More on Americans exporting mental illness

My previous post, Exporting American mental illness, on Ethan Watters’ New York Times Magazine article, came together pretty quickly, in a few-hours’ rush of thinking, writing, and mistyping. Nevertheless, I’m glad I posted it because I really liked Watters’ original article, even though I took issues with attributing too much causal power to specialists’ knowledge about mental illness. I didn’t consider my original piece to be a ‘critique’ as I fully suspect many of my issues might have been addressed in the book-length version.

cartoon by Gary Larson


Over at Somatosophere, Eugene Raikhel has a great post on the original article. He’s very generous to my hurried effort but goes on to add in some really good discussion of multi-causal models in psychological anthropology and how difficult it actually is to think about complexity. He agrees with my brief piece (with one caveat that I would concede), but really goes on to take the discussion to a more sophisticated consideration of the question:

“How should anthropologists and cultural psychiatrists deal with this kind of complexity?” Is it enough to gesture toward complexity, calling it a “flow” or an “assemblage” and listing its various elements (as I’ve done above), or should we try to understand the various specific mechanisms through which what we often call macro-processes (like “globalization” or “industrialization”) shape the ways individuals experience and articulate their distress?

Raikhel goes on to discuss three different conceptual and concrete ways to try to link up these scattered forces into local explanations, drawing on Ian Hacking, Laurence Kirmayer and Norman Sartorius, and Tanya Luhrmann. All three are excellent examples of researchers doing the hard yards of making these links between macroscopic and psychological processes, between biology and culture on different levels. I won’t rewrite in less extensive form Raikhel’s excellent piece; just go to the original.

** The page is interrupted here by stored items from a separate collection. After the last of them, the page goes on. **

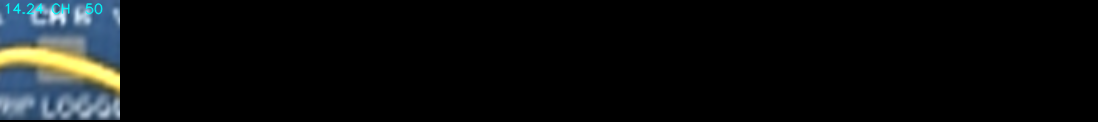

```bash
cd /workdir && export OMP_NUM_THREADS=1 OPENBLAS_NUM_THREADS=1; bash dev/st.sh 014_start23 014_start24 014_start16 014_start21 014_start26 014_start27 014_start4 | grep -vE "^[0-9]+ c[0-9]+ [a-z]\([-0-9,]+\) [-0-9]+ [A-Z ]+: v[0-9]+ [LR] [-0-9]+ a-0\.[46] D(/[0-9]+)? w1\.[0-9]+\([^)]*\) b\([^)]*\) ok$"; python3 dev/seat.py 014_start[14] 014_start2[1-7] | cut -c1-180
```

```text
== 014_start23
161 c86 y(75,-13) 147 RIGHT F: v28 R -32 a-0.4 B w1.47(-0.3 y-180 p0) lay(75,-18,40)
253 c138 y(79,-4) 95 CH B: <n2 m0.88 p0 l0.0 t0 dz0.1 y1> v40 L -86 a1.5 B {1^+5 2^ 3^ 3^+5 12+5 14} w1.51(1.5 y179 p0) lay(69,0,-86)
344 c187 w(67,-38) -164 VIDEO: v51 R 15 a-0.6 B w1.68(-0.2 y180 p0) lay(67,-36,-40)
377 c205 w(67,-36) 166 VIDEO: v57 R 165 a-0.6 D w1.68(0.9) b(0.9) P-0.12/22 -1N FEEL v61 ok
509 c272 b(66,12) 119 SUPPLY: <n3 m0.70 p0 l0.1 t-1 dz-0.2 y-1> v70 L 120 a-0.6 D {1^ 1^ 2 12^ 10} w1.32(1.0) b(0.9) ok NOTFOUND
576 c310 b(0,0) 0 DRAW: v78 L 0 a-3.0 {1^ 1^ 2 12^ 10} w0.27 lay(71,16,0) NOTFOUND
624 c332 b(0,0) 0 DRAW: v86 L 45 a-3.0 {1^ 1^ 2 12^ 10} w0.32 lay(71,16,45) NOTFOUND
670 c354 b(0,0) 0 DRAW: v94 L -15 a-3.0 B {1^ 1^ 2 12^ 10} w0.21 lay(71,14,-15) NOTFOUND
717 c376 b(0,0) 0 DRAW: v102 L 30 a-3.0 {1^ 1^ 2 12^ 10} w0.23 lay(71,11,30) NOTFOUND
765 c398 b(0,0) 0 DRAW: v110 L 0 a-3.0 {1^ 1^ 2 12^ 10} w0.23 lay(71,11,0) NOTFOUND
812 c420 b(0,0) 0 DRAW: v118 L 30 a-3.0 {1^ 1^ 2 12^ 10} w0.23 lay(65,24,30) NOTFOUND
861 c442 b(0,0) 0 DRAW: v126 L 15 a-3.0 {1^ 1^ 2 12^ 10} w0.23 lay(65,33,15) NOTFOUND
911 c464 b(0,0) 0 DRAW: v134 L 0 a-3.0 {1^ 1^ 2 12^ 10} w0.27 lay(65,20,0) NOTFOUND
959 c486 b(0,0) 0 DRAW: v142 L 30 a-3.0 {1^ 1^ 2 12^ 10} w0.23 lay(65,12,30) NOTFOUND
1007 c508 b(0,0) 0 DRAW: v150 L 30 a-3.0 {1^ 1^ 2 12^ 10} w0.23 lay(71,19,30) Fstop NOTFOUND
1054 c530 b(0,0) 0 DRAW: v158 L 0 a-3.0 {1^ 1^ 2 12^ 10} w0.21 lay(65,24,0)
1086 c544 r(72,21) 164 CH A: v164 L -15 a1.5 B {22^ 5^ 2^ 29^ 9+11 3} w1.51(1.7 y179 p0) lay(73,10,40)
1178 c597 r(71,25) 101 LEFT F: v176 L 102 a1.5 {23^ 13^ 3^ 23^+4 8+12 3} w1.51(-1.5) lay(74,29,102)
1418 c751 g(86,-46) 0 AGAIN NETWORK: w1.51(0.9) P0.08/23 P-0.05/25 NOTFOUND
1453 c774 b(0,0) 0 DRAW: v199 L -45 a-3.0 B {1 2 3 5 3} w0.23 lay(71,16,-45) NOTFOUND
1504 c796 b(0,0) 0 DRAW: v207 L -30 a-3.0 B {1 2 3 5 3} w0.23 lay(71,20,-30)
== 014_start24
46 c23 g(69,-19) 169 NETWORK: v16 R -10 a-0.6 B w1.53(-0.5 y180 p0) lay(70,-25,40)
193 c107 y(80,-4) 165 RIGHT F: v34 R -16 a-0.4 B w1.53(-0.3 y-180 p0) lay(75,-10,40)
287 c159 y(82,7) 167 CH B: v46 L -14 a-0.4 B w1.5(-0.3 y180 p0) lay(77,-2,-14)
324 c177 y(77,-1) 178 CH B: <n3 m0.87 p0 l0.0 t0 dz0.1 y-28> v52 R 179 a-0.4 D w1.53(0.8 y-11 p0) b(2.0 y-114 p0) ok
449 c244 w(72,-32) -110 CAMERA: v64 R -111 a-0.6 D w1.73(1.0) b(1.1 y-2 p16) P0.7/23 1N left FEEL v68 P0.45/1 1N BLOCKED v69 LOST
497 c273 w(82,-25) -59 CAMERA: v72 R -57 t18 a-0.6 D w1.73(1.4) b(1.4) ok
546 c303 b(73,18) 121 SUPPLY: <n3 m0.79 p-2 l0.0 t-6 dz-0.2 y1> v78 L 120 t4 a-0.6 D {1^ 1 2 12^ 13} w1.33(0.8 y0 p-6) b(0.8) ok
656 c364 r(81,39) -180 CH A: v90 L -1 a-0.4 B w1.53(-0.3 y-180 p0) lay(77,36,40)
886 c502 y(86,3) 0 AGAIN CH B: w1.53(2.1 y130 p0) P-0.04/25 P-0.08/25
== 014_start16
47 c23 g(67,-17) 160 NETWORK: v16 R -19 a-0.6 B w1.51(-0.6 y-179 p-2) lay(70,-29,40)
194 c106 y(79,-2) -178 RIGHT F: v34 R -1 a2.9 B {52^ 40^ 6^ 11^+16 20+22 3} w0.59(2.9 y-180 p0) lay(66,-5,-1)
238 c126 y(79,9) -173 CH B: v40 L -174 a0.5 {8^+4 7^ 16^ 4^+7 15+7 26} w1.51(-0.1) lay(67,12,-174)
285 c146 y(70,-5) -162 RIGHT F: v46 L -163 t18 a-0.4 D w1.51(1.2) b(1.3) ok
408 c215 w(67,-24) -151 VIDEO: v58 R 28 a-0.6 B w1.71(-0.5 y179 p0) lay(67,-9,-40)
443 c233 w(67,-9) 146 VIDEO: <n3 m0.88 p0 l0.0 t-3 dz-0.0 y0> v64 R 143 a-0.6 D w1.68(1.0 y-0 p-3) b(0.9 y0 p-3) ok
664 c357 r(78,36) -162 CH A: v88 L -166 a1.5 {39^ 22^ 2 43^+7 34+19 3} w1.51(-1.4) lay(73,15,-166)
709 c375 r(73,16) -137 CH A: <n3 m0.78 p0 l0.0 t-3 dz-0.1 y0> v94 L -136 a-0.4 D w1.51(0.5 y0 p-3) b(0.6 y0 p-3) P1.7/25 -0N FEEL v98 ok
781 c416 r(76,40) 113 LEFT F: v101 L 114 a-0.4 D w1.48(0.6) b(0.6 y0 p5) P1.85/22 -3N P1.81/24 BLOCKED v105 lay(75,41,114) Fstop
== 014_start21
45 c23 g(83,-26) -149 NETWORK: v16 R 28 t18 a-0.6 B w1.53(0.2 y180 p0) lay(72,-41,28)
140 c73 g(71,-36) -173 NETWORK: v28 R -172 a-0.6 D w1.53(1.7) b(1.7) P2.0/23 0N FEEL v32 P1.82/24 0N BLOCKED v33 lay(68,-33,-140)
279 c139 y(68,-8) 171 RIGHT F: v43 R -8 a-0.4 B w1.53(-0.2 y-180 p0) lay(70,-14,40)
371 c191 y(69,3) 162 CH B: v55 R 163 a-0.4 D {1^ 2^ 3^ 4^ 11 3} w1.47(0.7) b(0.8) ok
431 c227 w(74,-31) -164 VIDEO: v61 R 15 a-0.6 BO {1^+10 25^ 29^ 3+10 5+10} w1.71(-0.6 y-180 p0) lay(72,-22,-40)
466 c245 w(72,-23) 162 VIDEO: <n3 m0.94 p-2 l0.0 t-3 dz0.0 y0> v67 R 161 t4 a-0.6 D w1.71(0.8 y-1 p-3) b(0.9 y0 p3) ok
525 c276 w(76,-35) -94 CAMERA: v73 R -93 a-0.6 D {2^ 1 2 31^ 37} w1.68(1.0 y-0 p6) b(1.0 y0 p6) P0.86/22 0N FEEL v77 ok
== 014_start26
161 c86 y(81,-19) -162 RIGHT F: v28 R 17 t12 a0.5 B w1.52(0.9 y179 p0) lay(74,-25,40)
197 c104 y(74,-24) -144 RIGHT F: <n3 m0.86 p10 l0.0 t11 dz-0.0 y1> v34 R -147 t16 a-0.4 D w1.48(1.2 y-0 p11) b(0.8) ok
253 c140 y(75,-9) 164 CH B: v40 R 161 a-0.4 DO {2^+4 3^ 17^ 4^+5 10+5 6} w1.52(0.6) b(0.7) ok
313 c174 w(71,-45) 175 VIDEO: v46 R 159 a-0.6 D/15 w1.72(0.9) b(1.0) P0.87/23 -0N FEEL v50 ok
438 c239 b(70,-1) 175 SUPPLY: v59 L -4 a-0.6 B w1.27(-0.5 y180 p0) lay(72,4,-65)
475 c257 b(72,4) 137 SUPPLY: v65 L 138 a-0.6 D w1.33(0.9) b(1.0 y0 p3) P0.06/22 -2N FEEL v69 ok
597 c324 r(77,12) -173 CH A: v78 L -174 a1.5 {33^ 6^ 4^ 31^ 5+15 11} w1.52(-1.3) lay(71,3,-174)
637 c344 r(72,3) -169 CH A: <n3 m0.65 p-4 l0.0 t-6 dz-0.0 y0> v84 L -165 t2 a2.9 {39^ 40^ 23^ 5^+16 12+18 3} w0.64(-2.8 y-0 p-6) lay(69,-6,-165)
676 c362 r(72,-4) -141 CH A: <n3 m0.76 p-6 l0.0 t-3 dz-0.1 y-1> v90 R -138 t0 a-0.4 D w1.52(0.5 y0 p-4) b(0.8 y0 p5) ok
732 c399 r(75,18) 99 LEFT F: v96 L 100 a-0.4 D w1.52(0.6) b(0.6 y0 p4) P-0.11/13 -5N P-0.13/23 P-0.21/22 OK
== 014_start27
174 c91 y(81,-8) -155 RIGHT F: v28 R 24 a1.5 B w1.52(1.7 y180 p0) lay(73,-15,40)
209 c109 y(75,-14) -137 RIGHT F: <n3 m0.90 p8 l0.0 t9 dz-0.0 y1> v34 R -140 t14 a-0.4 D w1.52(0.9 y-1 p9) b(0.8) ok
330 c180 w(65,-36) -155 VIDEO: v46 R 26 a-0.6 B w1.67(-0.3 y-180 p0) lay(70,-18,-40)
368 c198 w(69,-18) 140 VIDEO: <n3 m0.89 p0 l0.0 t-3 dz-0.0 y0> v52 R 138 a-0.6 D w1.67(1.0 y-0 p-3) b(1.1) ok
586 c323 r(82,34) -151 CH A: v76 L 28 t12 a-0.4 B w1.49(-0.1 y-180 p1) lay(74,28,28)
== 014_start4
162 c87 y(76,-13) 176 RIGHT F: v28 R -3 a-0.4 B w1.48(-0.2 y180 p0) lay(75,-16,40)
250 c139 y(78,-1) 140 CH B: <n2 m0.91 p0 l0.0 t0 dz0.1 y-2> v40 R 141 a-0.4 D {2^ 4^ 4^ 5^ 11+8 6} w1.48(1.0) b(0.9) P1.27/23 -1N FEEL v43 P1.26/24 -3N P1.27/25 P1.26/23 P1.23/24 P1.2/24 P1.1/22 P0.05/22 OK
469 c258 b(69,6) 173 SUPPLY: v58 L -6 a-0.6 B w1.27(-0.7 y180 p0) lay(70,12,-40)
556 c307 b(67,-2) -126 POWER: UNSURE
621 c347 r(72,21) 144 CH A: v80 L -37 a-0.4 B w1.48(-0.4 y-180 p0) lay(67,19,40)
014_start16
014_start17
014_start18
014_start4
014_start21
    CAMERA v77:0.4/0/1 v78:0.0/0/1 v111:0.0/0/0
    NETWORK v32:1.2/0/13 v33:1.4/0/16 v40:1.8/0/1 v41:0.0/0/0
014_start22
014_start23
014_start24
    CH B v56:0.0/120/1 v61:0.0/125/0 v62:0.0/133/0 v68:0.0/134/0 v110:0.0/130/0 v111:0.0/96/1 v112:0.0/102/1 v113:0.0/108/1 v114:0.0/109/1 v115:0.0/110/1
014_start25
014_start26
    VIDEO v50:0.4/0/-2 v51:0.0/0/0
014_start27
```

But I also want to point out the Raikhel, like me, really praises Watters’ original effort. Raikhel has a couple of key points of disagreement in the assumptions about modernity and stress and about the psychiatric ‘gray out’ that’s occurring with globalization, but he keeps these in perspective. I’m happy to criticize science journalists when they write stupid dreck, but the discussion of the Americanization of mental illness is quite thorough even though it’s reaching out to an audience that might not have run into this sort of anthropological analysis of psychiatry before; it’s a great piece to alert the public to the subtleties of human brain-culture-belief interactions (which we tend to call ‘neuroanthropology’ around here).

4 thoughts on “More on Americans exporting mental illness

  1. Thanks for the link to my post and for the kind words, Greg. I think that we’re in agreement about Watters’ article being a very well researched and nuanced piece of science journalism.

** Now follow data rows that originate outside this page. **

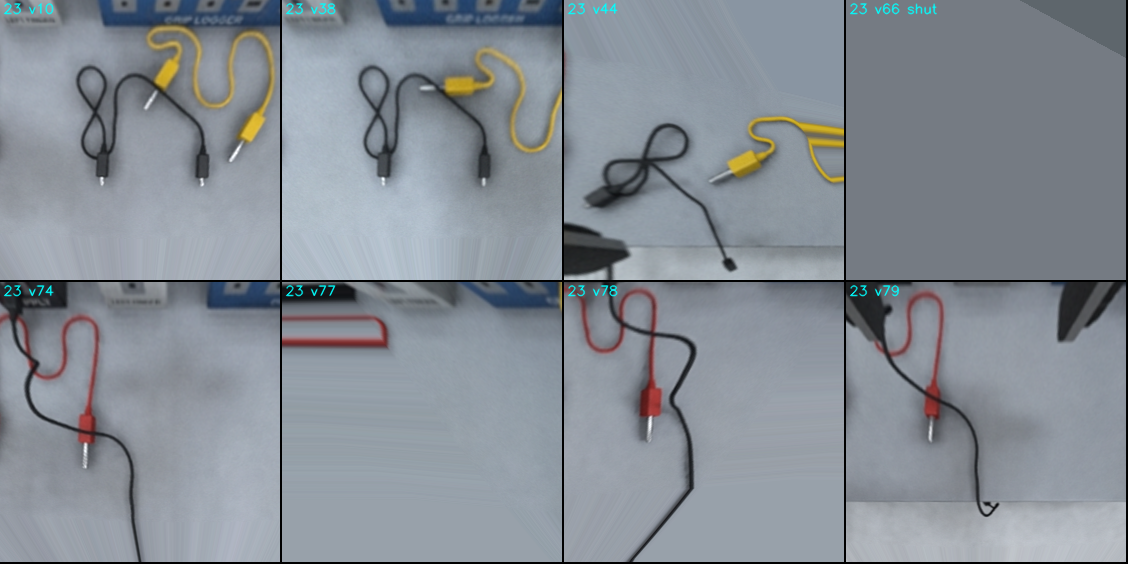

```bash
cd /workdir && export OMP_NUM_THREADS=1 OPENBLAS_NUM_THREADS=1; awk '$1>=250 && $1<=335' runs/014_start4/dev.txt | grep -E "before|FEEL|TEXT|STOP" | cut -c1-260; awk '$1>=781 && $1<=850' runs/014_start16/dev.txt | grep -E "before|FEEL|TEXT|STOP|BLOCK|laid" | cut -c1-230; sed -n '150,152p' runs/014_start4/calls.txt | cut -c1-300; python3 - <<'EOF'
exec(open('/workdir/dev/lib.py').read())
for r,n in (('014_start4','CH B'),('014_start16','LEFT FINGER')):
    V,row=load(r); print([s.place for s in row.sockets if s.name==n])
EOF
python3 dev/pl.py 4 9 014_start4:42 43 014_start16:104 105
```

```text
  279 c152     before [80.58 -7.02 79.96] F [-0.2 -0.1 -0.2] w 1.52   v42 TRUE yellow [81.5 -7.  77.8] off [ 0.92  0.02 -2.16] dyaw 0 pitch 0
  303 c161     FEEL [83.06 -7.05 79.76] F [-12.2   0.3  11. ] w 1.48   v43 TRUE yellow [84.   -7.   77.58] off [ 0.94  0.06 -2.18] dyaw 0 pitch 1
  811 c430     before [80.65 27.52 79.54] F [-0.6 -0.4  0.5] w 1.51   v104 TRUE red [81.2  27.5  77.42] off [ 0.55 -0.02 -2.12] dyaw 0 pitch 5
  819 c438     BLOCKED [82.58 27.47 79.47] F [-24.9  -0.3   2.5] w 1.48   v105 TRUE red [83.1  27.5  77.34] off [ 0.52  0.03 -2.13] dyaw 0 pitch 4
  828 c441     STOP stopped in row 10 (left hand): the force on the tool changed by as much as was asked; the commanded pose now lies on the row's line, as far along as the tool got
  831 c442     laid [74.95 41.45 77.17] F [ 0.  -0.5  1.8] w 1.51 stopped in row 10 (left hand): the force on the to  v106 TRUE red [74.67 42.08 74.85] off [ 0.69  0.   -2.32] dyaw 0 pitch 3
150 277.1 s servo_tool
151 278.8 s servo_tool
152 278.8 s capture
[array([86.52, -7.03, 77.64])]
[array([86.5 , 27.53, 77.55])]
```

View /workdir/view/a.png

    I’ve noticed that some people commenting on the article on various blogs have argued that Watters doesn’t pay enough attention to the role played by pharmaceutical companies in promoting new disease categories. This strikes me as less of an issue, given that 1) this has already been covered in the popular media over the past few years and 2) Watters’ article is original for its focus on the way that experiences of distress, or at the very least symptom presentations, are changing — not just biomedical classifications.

  2. Interesting discussion !

    I recall that one of my early Master’s dissertation idea was to look at the mental health part of the process underwent by refugees who apply for the asylum seeker status, more specifically in relation to the concept of war trauma. The process is framed by specific criteria and people won’t get the status if they don’t meet these criteria. In the case of trauma, relevant criteria are constructed at the intersection of medical (yes, definitely strongly influenced by the DMS from the USA) and bureaucratic cultures. I quickly realised I would never be given the necessary authorisation from the relevant doctors to be able to conduct this research, even though several refugees who were in such situations had agreed to speak to me (a random encounter with one such woman was how I got interested in the topic in the first place). I think that is the kind of field that is incredibly difficult to access as a student (yes, I was – and still am – of the naive, enthusiast and let’s-try-it-anyway persuasion), but I’m tempted to think it’s tricky even as a official researcher backed up by a legitimizing university institution.

    It does not surprise me to see that much exciting medical anthropology material was produced by people who are in medical professions themselves, i.e. insiders, even if this sometimes comes with various biais as some of these researchers end up working under questionable epistemological frameworks in order to be able to conduct their research, whether it’s the funding or instutional culture that implies it (I would think that Kapferer’s Star Wars article is very relevant to some of the issues pertaining to medical anthropology). So, it was interesting to observe how these guys kept sending the ball elsewhere, saying oh but this is not up to me, you need to see this other person, etc. I’m not sure why they felt so threatened, I was not really interested in coming up with a transcultural critique of how medical services handle that part of the process, but more so with how refugees responded to it. I’m under the impression that it’s much more interactive than we could think.

    Anyway, I quickly moved on to work on something else, which turned out to be great, but this little research experiment was still an interesting experience in terms of how protective medical bodies can be on that very topic. And I would think there is a direct link between that and the fact that these issues don’t really make it in popular science journalism. I agree with you, this was a very good article for that matter, thanks for posting it.